Determine a formula for (RE: vector valued functions)

[WalkingInMud]

Let r(t) be a v.v.f -with the first and second derivatives r' and r''. Determine formula for
d/dt [r.(r' x r'')] -in terms of r:

How do we approach this one?

maybe:
d/dt [r.(r' x r'')] = d/dt [r.r' x r.r''] = ((r'.r' + r.r'') x r'.r'') + (r.r' x (r'.r'' + r.r''')) ??
...and then what?

Is anyone able to give me a starting point -- or starting direction? -- thanks heaps

 

[HallsofIvy]

Let r(t) be a v.v.f -with the first and second derivatives r' and r''. Determine formula for
d/dt [r.(r' x r'')] -in terms of r:

How do we approach this one?

maybe:
d/dt [r.(r' x r'')] = d/dt [r.r' x r.r''] = ((r'.r' + r.r'') x r'.r'') + (r.r' x (r'.r'' + r.r''')) ??
...and then what?

Is anyone able to give me a starting point -- or starting direction? -- thanks heaps

What you have now doesn't make sense. r.r' is a number, not a vector.
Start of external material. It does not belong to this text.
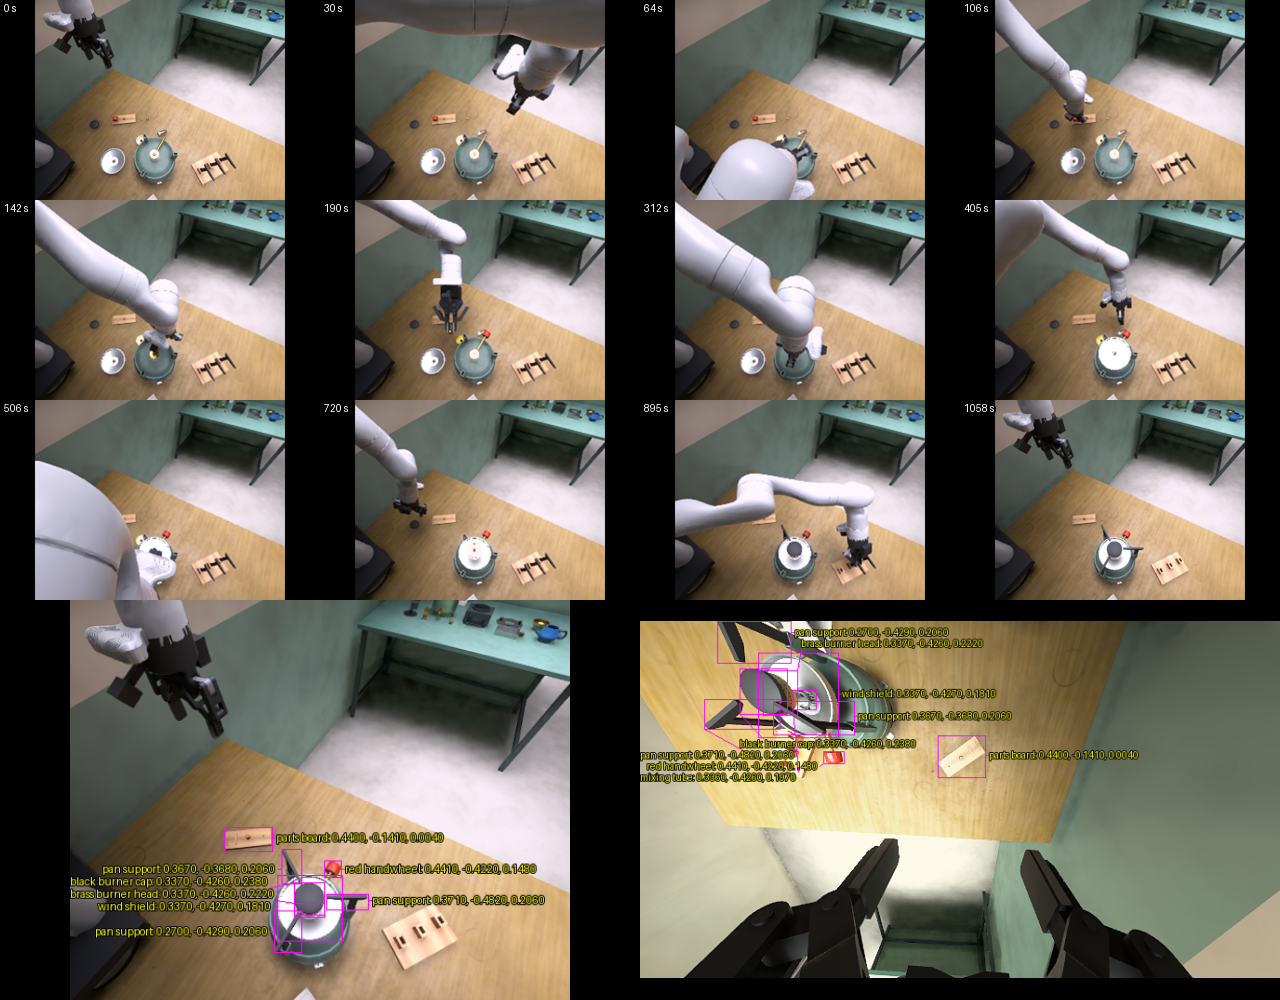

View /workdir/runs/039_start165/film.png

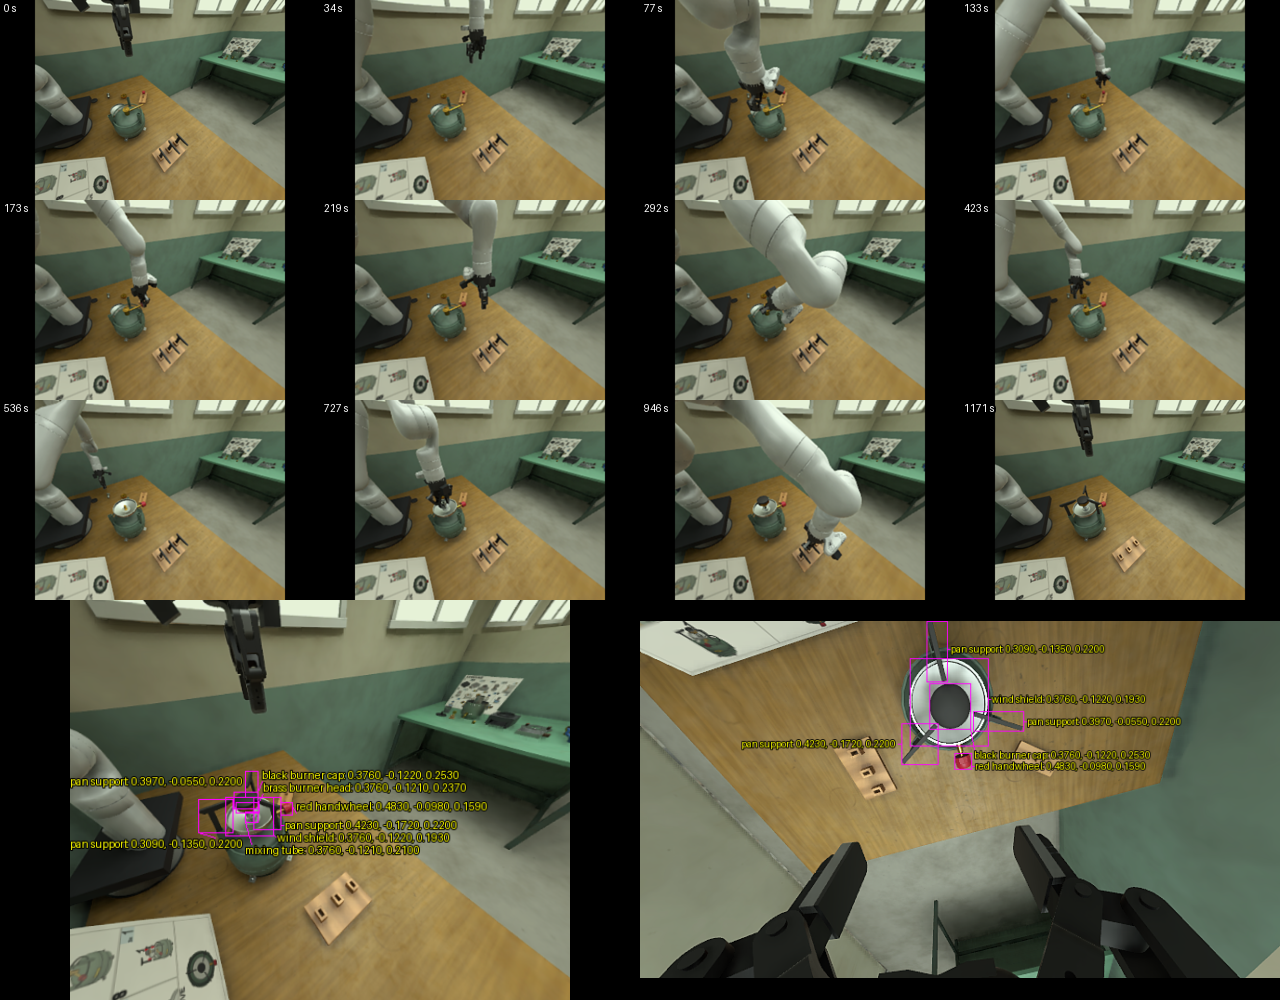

Same thing for r.r". You can't take the cross product. You seem to be assuming that u.(v x w)= (u.v)x(u.w) and, as I just said, that product doesn't make sense.

How about jusst using the product rule:
d/dt[r.(r' x r")]= r'.(r'x r")+ r.(r'+ r")'. The first term is easy: (r' x r") is perpendicular to both r' and r" so its dot product with r' is ?

Now expand (r' x r")' in the same way. Again, the first part of the sum is trivial.